L’utilisation des jus de fruits locaux a un effet positif non négligeable sur les mentalités. C’est maintenant le moment d’aller plus loin dans ce genre d’initiative qui ne demande pas nécessairement de gros investissements. Il suffi t d’y penser. Par exemple, l’annonce de remplacer les sacs en plastique par les « tant » aurait dû être accompagnée d’un vaste programme de plantation de vacoas pour répondre au manque de matière première qui se fait déjà sentir.
C’est une bonne idée de proposer la fabrication du fromage de chèvre à Rodrigues. Mais cela passe d’abord par la recherche et la sélection d’une race spécifique de chèvre laitière, capable de s’adapter au climat local. Un programme que le service agricole devrait initier rapidement, pour éviter que ce projet ne reste au niveau des effets d’annonce. Un des gros défis demeure la création d’emploi. Il n’y a pas de gros projets de construction. Les gens sont en attente. L’exode des maçons vers Maurice continue.
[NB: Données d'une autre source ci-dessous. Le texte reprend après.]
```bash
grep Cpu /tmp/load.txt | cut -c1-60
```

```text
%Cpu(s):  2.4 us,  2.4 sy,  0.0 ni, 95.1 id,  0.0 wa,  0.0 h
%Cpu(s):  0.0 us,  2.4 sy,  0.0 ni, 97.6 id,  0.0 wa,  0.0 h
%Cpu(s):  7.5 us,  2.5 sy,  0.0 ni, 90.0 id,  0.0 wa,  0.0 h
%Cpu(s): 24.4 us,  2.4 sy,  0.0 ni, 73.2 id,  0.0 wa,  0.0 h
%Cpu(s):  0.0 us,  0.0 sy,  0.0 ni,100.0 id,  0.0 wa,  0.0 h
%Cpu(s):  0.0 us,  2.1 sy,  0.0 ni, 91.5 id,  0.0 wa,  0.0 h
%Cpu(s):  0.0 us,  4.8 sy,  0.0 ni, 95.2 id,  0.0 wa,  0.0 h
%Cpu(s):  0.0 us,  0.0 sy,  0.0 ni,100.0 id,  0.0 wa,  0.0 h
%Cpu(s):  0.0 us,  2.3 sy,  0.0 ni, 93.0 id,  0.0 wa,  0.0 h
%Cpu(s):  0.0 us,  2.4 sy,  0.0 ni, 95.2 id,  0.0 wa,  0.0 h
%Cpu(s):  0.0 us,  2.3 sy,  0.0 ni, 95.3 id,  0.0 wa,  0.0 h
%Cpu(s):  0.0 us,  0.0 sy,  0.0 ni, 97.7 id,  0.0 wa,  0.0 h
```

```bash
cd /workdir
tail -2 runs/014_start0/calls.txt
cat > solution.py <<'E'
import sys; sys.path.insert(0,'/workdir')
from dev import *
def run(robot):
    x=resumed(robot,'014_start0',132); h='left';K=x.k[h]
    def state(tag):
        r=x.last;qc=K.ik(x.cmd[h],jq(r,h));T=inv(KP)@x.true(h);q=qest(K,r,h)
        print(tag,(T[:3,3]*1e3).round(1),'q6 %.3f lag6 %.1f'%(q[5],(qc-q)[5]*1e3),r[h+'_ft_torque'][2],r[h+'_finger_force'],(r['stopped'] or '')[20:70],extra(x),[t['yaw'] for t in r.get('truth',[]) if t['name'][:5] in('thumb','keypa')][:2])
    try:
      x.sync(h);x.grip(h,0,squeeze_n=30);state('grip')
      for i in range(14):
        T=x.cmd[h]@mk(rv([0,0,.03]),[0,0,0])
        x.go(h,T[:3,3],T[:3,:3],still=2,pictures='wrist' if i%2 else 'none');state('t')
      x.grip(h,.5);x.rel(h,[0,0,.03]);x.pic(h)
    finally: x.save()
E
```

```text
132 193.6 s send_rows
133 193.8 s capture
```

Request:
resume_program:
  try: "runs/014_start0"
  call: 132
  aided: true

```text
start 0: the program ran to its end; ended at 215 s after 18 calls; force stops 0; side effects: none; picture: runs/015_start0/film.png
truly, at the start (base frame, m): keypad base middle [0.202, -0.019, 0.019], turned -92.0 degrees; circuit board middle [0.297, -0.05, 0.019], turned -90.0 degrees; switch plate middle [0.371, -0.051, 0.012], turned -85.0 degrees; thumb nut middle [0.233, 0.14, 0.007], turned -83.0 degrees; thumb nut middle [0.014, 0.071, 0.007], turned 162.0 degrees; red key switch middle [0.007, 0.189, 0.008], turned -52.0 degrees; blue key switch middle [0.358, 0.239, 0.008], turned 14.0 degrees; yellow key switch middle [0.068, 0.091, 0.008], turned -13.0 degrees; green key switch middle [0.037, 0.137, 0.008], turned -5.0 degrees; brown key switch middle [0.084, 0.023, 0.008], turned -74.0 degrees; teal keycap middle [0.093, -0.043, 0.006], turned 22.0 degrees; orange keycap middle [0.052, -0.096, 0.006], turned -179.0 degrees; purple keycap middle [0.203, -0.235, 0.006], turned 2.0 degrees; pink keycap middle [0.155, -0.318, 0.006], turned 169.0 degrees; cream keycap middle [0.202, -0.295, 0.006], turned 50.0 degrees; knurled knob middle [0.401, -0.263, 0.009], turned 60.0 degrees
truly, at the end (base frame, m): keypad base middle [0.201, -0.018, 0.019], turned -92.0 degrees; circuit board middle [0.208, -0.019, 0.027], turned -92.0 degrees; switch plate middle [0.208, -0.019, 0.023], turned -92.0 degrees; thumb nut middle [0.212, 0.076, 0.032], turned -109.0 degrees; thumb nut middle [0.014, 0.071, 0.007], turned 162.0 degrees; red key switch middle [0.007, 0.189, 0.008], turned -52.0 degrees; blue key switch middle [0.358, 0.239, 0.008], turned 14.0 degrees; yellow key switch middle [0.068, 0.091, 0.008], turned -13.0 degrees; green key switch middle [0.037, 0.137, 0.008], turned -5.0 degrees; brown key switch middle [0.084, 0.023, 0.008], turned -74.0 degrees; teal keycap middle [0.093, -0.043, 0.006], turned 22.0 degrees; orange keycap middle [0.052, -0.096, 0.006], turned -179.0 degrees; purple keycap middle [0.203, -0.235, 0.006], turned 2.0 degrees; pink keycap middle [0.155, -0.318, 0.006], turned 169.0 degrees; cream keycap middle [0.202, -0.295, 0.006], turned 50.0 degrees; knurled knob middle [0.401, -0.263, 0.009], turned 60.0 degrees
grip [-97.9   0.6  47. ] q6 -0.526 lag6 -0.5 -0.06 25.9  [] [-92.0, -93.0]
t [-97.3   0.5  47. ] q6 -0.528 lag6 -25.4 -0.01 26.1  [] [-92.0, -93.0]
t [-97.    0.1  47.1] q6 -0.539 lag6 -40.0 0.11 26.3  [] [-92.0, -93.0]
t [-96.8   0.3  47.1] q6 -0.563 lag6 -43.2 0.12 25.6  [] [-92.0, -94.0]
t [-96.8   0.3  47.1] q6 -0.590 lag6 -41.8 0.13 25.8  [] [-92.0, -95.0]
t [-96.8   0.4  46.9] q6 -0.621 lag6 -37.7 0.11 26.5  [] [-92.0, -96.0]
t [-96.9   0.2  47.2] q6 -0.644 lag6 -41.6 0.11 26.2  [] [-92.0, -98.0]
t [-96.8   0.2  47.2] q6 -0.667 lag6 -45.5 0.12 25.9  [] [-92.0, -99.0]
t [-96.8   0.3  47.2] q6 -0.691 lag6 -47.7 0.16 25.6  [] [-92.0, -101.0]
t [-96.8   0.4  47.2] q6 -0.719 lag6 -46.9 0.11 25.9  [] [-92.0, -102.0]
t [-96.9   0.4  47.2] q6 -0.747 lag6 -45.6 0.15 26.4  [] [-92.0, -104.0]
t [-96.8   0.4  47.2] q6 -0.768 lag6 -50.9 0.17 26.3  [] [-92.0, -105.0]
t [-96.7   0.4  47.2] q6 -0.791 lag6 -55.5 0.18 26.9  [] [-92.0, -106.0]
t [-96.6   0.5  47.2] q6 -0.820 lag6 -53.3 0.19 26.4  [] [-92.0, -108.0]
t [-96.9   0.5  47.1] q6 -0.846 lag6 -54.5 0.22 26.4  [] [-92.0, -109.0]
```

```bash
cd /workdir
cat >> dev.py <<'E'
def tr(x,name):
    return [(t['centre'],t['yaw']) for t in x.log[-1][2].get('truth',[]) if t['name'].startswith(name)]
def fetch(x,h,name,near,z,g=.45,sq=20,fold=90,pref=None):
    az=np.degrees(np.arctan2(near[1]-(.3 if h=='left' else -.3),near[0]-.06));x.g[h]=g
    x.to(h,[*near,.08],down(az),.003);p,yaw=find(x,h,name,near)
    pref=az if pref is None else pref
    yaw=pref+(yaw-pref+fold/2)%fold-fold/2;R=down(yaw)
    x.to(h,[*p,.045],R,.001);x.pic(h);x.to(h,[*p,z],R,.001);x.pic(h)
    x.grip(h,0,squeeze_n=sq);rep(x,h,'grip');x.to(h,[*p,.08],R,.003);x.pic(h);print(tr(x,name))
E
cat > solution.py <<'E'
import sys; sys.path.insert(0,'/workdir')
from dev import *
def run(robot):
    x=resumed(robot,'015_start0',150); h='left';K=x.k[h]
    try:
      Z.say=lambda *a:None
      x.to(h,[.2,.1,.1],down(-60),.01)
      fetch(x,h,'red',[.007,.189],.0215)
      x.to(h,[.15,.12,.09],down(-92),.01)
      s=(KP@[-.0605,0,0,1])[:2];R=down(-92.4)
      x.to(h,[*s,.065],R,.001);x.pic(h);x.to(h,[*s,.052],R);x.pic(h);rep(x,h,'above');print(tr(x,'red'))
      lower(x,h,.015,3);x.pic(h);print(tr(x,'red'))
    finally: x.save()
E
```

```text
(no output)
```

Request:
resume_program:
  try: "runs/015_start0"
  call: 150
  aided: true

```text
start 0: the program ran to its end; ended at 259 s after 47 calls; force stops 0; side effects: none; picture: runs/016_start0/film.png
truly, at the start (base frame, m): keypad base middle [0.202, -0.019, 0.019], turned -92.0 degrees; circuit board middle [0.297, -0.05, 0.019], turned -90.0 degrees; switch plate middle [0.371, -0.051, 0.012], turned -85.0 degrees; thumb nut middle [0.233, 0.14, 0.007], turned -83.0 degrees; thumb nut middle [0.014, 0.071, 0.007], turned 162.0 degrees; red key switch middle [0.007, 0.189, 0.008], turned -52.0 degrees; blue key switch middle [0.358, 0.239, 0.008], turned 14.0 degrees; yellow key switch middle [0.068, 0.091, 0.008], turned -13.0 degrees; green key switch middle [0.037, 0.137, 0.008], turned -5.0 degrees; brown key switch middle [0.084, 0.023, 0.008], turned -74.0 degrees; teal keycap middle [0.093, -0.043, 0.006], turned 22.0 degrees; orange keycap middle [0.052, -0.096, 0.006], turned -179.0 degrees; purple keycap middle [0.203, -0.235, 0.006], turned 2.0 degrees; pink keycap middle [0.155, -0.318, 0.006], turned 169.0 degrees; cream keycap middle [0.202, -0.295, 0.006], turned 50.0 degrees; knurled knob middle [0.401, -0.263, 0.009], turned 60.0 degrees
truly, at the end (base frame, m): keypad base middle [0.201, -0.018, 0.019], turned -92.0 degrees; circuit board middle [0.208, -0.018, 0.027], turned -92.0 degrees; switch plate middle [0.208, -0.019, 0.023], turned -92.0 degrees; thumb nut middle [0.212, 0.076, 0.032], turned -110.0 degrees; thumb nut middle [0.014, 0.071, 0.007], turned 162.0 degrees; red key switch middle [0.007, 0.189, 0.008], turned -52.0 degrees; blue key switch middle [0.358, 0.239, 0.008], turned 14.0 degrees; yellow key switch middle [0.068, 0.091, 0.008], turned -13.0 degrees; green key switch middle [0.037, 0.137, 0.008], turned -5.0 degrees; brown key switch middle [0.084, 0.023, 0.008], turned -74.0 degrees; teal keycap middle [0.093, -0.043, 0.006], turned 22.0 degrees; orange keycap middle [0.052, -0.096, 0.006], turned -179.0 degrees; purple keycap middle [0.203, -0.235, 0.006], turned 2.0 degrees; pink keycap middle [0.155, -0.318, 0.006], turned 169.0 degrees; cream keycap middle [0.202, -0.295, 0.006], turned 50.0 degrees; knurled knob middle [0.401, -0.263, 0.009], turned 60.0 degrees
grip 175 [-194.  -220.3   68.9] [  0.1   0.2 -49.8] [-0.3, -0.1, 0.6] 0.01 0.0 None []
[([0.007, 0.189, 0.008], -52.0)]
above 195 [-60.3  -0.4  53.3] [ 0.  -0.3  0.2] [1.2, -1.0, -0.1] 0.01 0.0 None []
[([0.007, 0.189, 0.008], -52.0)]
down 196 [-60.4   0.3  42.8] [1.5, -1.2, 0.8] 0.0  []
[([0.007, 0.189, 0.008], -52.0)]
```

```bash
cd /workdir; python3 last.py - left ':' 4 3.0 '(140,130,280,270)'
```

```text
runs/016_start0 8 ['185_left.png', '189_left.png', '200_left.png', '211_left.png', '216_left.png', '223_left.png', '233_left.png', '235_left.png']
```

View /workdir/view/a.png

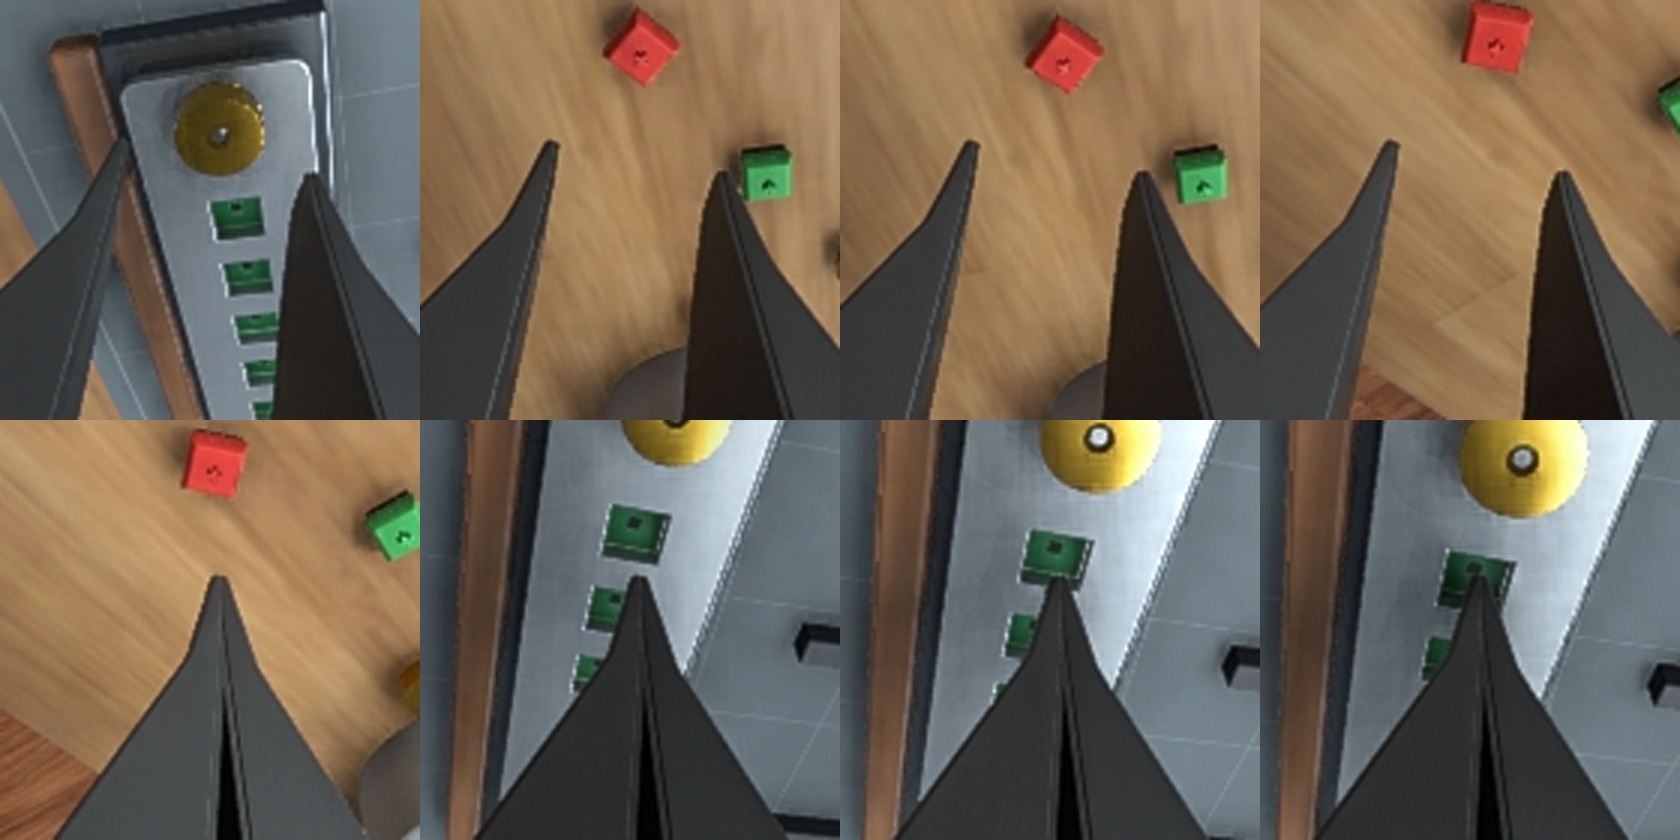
Un autre défi, c’est l’application au quotidien de la démocratie participative. Donner la possibilité aux citoyens de participer à la prise de décision, c’est exigeant. C’est le choix du parti au pouvoir. Et ce choix a un prix.
Prenons un exemple. L’annonce de la régionalisation des admissions au niveau de l’enseignement secondaire part d’une bonne intention pour faciliter la vie des jeunes collégiens. Mais quel mécanisme a été, ou sera, mis en place pour permettre à tous les partenaires de l’éducation de s’exprimer sur un sujet aussi sensible?
Pour reprendre les mots du Chef commissaire : il ne s’agit pas d’administrer, mais de reformer.
La réforme passe par une manière nouvelle de diriger qui implique les citoyens dans les décisions. La réforme passe aussi par des actes concrets qui changent la vie des gens. Et ce n’est pas à la veille des prochaines élections qu’il faut intensifier cette réforme. C’est maintenant.